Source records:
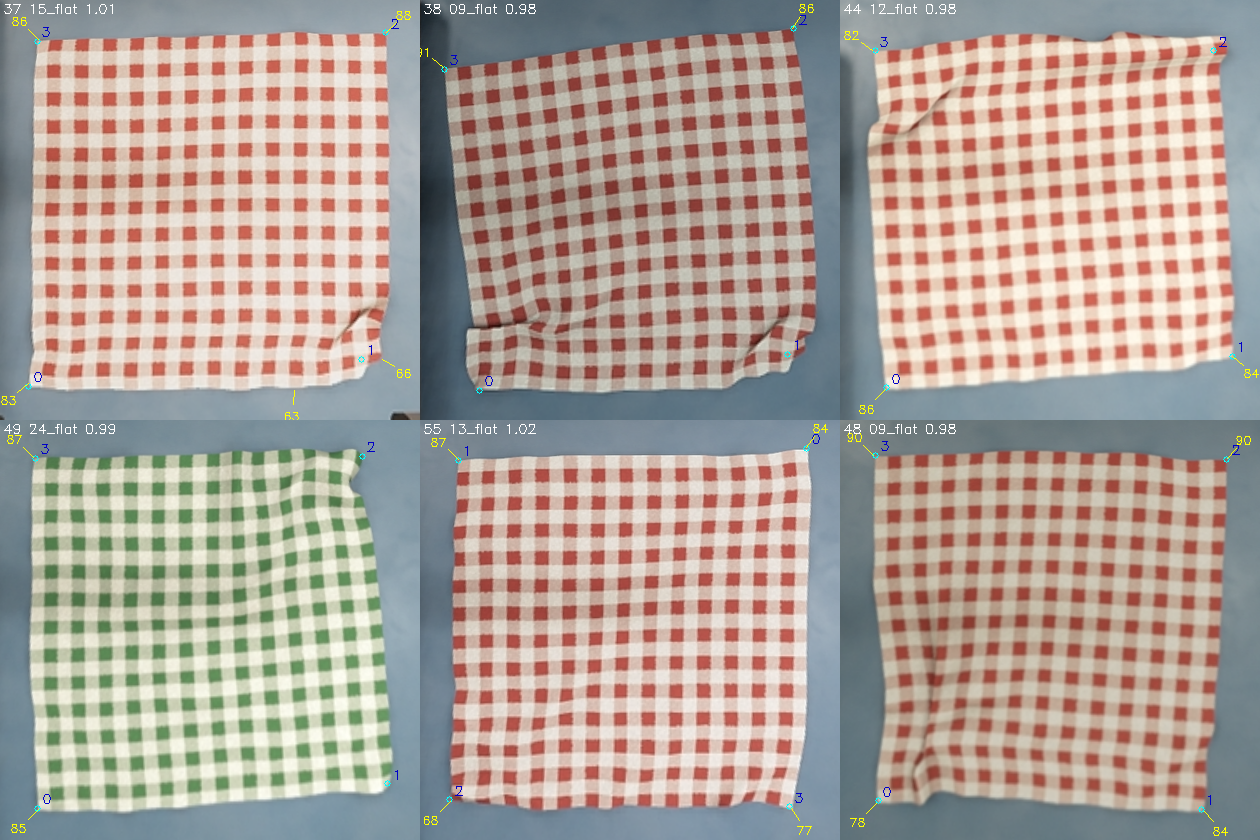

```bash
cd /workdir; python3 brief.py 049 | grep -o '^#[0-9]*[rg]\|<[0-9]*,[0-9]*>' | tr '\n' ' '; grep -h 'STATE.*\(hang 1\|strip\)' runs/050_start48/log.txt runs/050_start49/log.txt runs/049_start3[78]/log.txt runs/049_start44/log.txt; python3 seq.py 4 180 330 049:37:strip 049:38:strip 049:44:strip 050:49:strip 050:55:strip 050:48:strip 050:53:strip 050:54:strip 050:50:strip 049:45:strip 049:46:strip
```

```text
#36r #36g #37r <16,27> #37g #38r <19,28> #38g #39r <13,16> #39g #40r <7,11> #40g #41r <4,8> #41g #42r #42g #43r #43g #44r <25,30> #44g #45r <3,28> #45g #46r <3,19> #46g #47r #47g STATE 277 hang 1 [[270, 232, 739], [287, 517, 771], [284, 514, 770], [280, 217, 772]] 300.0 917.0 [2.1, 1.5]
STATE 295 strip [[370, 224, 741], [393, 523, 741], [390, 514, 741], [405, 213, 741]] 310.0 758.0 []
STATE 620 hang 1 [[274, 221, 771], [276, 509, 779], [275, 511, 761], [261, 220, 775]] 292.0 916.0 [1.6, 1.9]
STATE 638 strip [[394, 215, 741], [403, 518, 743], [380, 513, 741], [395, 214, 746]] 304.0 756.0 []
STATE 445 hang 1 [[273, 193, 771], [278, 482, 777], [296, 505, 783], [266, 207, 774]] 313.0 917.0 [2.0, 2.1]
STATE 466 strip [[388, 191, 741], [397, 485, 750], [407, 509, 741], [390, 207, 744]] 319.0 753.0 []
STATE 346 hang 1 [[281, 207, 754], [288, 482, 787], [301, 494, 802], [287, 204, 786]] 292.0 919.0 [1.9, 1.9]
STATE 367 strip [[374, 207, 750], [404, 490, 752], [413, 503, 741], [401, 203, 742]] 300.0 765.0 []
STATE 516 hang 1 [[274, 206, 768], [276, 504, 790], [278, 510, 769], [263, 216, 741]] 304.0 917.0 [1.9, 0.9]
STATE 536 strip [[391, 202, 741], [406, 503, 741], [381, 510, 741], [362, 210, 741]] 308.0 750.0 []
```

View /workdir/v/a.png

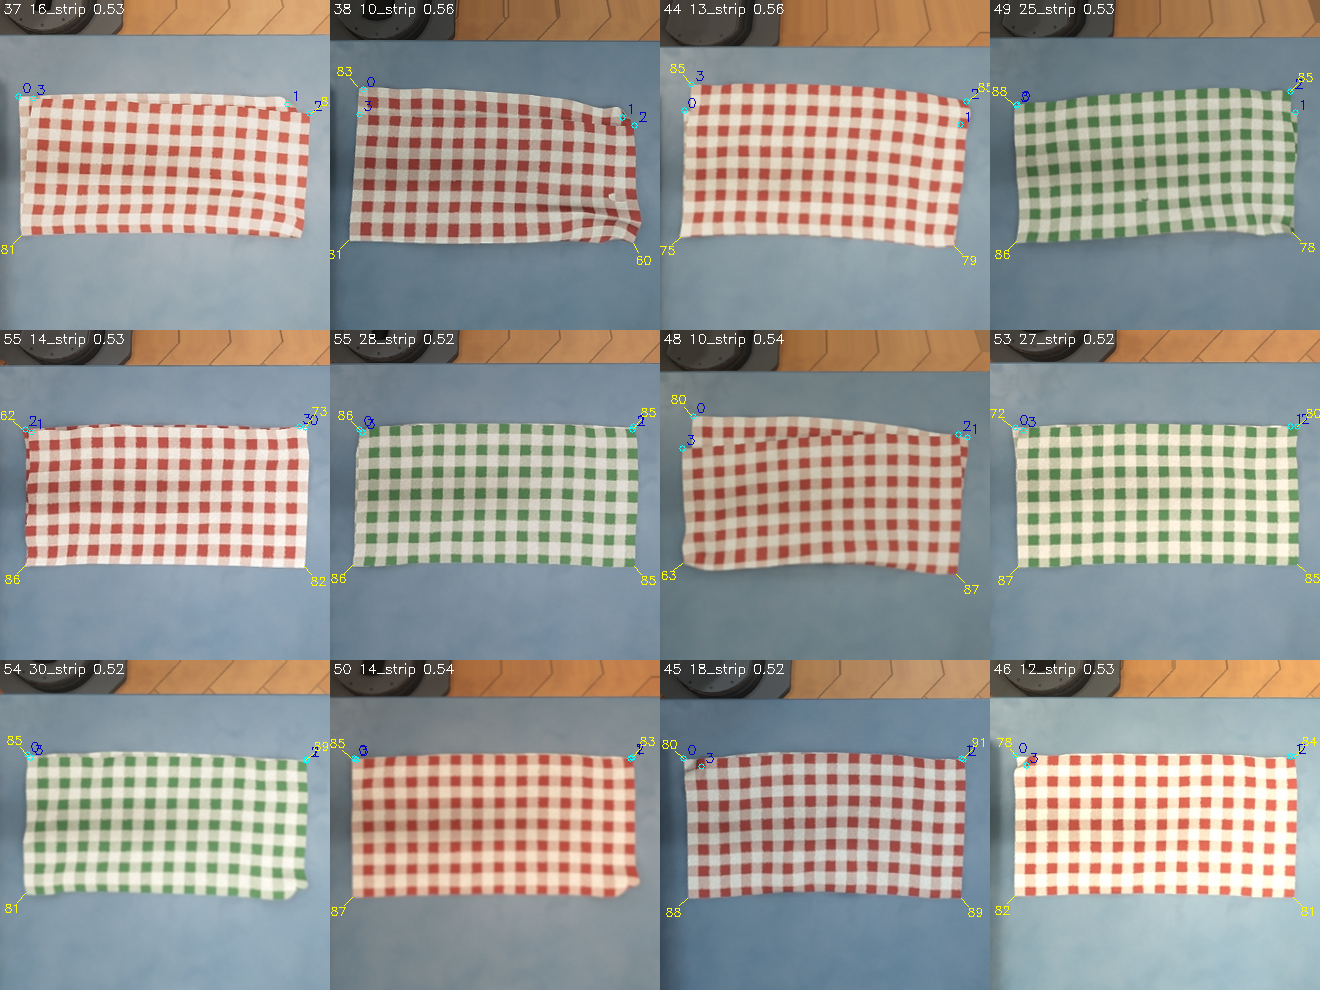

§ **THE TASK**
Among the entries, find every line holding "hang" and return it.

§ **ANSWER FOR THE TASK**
cd /workdir; python3 brief.py 049 | grep -o '^#[0-9]*[rg]\|<[0-9]*,[0-9]*>' | tr '\n' ' '; grep -h 'STATE.*\(hang 1\|strip\)' runs/050_start48/log.txt runs/050_start49/log.txt runs/049_start3[78]/log.txt runs/049_start44/log.txt; python3 seq.py 4 180 330 049:37:strip 049:38:strip 049:44:strip 050:49:strip 050:55:strip 050:48:strip 050:53:strip 050:54:strip 050:50:strip 049:45:strip 049:46:strip
#36r #36g #37r <16,27> #37g #38r <19,28> #38g #39r <13,16> #39g #40r <7,11> #40g #41r <4,8> #41g #42r #42g #43r #43g #44r <25,30> #44g #45r <3,28> #45g #46r <3,19> #46g #47r #47g STATE 277 hang 1 [[270, 232, 739], [287, 517, 771], [284, 514, 770], [280, 217, 772]] 300.0 917.0 [2.1, 1.5]
STATE 620 hang 1 [[274, 221, 771], [276, 509, 779], [275, 511, 761], [261, 220, 775]] 292.0 916.0 [1.6, 1.9]
STATE 445 hang 1 [[273, 193, 771], [278, 482, 777], [296, 505, 783], [266, 207, 774]] 313.0 917.0 [2.0, 2.1]
STATE 346 hang 1 [[281, 207, 754], [288, 482, 787], [301, 494, 802], [287, 204, 786]] 292.0 919.0 [1.9, 1.9]
STATE 516 hang 1 [[274, 206, 768], [276, 504, 790], [278, 510, 769], [263, 216, 741]] 304.0 917.0 [1.9, 0.9]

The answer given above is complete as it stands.